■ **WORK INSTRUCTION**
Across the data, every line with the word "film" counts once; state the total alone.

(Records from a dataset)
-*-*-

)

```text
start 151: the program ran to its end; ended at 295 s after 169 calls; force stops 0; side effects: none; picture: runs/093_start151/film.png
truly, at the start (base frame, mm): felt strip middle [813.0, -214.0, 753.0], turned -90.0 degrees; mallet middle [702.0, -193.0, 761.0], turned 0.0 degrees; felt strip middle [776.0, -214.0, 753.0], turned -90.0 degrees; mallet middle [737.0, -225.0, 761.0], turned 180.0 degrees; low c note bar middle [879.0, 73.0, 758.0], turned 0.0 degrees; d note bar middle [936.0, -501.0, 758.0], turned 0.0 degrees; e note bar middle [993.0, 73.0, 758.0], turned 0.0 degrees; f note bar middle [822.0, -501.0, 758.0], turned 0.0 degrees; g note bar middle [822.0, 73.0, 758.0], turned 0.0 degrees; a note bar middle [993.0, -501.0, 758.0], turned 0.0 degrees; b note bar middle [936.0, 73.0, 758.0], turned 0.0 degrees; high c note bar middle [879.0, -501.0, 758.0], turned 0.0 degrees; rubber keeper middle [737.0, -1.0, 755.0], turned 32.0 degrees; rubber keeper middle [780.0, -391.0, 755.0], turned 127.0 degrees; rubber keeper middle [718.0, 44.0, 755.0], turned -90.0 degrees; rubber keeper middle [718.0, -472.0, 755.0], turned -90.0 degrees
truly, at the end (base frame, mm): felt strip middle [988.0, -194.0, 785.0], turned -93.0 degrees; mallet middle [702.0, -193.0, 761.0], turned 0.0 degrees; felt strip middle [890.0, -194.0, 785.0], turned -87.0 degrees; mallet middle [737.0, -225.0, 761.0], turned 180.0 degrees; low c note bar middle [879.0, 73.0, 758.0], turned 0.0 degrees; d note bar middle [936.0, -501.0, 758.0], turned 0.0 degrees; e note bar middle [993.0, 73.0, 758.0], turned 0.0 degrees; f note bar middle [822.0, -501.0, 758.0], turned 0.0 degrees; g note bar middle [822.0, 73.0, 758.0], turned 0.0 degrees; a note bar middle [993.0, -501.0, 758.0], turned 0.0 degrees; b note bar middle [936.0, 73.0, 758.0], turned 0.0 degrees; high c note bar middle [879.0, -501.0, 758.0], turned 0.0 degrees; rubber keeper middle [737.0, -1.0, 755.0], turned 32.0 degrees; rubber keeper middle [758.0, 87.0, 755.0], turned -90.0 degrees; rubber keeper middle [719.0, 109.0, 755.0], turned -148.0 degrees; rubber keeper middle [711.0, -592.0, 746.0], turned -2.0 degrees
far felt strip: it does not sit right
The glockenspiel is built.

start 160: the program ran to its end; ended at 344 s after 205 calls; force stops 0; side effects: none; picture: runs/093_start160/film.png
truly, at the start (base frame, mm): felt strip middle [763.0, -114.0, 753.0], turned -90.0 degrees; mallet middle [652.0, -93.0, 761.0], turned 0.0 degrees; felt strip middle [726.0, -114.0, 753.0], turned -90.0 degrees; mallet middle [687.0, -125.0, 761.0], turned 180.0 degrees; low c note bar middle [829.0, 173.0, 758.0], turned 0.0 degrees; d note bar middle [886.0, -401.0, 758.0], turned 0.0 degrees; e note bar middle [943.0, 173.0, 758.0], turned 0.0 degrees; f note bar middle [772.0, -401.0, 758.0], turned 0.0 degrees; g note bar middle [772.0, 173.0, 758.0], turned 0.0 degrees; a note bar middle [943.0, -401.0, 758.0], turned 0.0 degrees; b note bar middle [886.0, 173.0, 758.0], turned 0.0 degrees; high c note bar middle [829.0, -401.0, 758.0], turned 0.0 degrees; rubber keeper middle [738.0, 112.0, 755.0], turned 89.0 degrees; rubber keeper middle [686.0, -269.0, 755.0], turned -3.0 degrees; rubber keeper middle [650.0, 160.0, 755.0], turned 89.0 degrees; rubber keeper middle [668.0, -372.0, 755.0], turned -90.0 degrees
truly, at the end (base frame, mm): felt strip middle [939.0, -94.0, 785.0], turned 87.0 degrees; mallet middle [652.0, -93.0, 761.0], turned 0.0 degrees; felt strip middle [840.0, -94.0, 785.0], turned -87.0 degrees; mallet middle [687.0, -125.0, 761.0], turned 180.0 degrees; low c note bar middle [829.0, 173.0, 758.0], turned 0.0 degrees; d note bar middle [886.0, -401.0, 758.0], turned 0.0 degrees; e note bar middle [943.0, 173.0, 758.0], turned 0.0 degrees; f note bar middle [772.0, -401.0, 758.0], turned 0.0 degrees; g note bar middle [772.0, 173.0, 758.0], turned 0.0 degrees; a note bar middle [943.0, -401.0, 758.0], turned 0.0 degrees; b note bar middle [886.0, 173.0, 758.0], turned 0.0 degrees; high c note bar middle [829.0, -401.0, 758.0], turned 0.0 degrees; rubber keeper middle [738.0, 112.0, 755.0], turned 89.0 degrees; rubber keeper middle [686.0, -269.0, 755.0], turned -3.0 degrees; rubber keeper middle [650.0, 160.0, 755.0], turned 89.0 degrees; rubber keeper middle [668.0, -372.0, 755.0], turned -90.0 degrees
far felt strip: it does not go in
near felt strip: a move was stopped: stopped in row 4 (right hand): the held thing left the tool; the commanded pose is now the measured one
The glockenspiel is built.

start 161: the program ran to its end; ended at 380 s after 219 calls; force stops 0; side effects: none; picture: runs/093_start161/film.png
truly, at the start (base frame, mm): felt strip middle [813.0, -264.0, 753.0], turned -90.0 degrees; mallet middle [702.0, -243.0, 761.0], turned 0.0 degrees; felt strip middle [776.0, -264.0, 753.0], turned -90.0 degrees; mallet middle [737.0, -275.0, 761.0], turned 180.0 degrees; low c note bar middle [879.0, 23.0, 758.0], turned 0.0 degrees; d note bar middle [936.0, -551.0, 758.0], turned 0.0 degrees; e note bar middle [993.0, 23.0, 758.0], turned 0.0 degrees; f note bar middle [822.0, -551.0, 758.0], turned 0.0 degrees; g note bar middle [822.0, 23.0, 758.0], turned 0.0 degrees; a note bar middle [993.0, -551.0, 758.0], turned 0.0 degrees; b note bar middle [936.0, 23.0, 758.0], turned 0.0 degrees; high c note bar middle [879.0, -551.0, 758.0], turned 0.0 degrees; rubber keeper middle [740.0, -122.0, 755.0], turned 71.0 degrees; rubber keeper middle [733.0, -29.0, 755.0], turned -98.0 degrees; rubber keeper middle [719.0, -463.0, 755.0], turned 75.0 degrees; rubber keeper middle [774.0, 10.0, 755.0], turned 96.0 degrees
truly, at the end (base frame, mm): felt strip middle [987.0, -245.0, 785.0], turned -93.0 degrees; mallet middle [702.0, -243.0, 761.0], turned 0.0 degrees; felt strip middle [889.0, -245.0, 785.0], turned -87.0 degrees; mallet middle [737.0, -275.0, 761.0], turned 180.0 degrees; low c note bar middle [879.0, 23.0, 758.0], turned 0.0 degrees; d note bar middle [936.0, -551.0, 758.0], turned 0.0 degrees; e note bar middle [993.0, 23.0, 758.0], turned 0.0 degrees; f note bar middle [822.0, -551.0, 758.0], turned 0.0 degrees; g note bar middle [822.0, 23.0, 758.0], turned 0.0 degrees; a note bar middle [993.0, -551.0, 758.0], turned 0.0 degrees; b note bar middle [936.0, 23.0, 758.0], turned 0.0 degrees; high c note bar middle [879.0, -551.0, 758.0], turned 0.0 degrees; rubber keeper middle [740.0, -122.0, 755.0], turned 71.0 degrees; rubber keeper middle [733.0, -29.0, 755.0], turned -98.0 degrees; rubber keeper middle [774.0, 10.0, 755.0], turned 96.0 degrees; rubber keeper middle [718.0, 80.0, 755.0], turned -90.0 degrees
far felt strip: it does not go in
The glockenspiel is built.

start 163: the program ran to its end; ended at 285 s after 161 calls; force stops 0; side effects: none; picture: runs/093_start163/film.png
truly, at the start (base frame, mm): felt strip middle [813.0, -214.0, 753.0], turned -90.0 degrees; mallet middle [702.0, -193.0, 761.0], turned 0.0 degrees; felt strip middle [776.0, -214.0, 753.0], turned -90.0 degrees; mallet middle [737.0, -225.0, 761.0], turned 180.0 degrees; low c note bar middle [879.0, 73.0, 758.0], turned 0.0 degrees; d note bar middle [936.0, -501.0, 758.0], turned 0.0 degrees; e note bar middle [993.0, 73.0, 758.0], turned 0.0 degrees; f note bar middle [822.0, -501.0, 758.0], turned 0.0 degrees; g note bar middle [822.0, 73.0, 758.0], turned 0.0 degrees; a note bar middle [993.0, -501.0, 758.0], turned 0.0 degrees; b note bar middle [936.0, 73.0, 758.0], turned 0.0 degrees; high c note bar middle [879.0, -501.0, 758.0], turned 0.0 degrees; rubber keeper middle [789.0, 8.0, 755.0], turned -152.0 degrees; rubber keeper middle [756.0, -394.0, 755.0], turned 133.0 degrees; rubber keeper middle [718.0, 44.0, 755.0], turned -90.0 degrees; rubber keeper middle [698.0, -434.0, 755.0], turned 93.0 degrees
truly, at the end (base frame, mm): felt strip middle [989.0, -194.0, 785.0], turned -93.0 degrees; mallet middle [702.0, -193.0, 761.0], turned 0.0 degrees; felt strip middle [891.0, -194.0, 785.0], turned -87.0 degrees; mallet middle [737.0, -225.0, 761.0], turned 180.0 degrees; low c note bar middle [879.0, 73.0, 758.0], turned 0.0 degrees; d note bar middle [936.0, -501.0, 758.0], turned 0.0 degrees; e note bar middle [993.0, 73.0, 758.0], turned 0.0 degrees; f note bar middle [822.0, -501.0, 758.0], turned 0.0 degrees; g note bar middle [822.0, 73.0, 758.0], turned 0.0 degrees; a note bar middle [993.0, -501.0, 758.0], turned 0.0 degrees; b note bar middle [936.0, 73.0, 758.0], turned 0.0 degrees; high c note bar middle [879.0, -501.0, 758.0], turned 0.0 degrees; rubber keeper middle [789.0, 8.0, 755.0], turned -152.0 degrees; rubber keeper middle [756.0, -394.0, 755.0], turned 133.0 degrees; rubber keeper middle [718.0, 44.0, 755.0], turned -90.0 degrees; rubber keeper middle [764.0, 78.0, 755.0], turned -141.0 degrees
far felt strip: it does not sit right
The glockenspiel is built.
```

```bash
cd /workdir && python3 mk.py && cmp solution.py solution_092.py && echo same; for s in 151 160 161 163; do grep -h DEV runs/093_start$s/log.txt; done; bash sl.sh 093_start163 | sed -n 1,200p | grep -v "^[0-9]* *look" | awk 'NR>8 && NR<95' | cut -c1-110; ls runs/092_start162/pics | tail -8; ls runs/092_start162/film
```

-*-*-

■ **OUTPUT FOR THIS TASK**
5